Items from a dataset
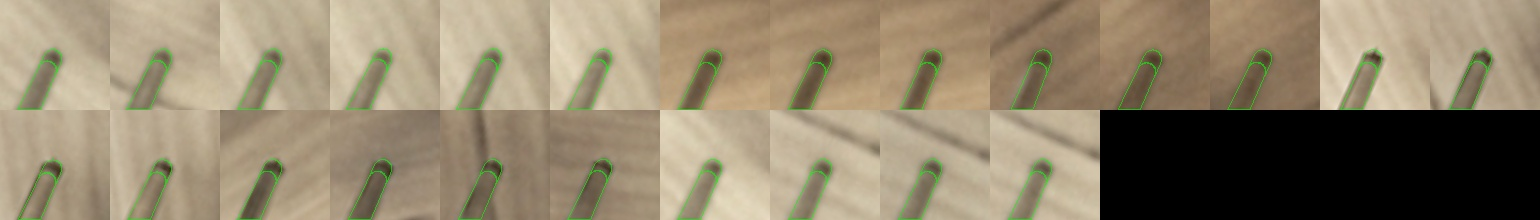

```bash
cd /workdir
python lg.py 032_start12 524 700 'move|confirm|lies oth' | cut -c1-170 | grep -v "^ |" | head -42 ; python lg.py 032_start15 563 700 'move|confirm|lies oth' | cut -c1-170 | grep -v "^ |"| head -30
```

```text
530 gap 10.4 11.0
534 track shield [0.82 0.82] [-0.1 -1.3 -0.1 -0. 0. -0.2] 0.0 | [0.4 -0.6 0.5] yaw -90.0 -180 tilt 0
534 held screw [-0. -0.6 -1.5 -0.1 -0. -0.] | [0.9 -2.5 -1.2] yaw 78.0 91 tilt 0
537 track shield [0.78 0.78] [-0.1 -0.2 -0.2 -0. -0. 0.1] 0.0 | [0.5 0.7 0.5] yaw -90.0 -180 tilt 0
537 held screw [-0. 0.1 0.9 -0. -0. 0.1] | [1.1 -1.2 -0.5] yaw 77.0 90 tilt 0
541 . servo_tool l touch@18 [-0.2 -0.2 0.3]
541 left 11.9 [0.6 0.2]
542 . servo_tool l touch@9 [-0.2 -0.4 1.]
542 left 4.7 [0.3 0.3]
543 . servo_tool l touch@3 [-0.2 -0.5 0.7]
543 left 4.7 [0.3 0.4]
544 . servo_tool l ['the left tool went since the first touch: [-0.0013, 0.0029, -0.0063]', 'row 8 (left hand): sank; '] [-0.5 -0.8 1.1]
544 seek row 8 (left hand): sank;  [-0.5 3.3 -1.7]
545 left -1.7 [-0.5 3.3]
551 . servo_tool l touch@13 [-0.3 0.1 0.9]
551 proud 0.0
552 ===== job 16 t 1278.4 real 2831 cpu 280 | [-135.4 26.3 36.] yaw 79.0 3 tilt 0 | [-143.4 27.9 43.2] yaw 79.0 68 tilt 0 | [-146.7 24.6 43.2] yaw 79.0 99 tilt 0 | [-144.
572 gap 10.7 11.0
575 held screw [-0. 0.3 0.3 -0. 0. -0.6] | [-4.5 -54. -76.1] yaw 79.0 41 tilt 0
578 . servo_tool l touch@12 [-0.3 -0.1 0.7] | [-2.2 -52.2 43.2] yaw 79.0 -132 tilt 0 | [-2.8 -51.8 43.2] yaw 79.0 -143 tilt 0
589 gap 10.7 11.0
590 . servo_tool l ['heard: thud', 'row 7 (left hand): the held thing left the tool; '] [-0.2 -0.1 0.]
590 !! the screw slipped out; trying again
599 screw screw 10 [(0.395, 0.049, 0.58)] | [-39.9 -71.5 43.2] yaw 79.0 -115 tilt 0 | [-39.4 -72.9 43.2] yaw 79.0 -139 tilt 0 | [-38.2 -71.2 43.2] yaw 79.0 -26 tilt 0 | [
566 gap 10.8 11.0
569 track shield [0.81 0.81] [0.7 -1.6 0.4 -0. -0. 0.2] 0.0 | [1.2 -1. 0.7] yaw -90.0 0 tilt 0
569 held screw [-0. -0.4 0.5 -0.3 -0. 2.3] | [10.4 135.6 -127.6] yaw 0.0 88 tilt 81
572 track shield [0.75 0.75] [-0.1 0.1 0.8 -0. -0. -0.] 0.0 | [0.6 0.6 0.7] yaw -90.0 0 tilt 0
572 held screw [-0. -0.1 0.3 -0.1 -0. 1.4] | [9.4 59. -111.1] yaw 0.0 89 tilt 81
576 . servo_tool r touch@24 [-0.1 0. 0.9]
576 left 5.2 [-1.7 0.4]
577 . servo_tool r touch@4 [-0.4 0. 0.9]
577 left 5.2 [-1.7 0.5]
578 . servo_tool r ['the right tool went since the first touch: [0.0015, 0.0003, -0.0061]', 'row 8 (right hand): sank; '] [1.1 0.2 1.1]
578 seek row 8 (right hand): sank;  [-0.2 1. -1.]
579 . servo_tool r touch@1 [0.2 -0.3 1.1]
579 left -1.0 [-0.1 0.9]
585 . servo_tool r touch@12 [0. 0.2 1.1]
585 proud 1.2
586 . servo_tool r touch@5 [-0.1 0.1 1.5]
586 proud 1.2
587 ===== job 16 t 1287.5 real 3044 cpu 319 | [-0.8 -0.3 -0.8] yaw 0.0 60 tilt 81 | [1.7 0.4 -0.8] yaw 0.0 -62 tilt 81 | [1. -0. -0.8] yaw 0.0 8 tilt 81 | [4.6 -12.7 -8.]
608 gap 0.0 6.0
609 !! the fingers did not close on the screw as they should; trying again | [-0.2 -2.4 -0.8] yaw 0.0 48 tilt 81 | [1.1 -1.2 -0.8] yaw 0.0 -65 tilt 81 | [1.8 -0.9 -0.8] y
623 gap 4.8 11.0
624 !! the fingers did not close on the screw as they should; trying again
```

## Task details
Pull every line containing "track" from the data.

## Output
534 track shield [0.82 0.82] [-0.1 -1.3 -0.1 -0. 0. -0.2] 0.0 | [0.4 -0.6 0.5] yaw -90.0 -180 tilt 0
537 track shield [0.78 0.78] [-0.1 -0.2 -0.2 -0. -0. 0.1] 0.0 | [0.5 0.7 0.5] yaw -90.0 -180 tilt 0
569 track shield [0.81 0.81] [0.7 -1.6 0.4 -0. -0. 0.2] 0.0 | [1.2 -1. 0.7] yaw -90.0 0 tilt 0
572 track shield [0.75 0.75] [-0.1 0.1 0.8 -0. -0. -0.] 0.0 | [0.6 0.6 0.7] yaw -90.0 0 tilt 0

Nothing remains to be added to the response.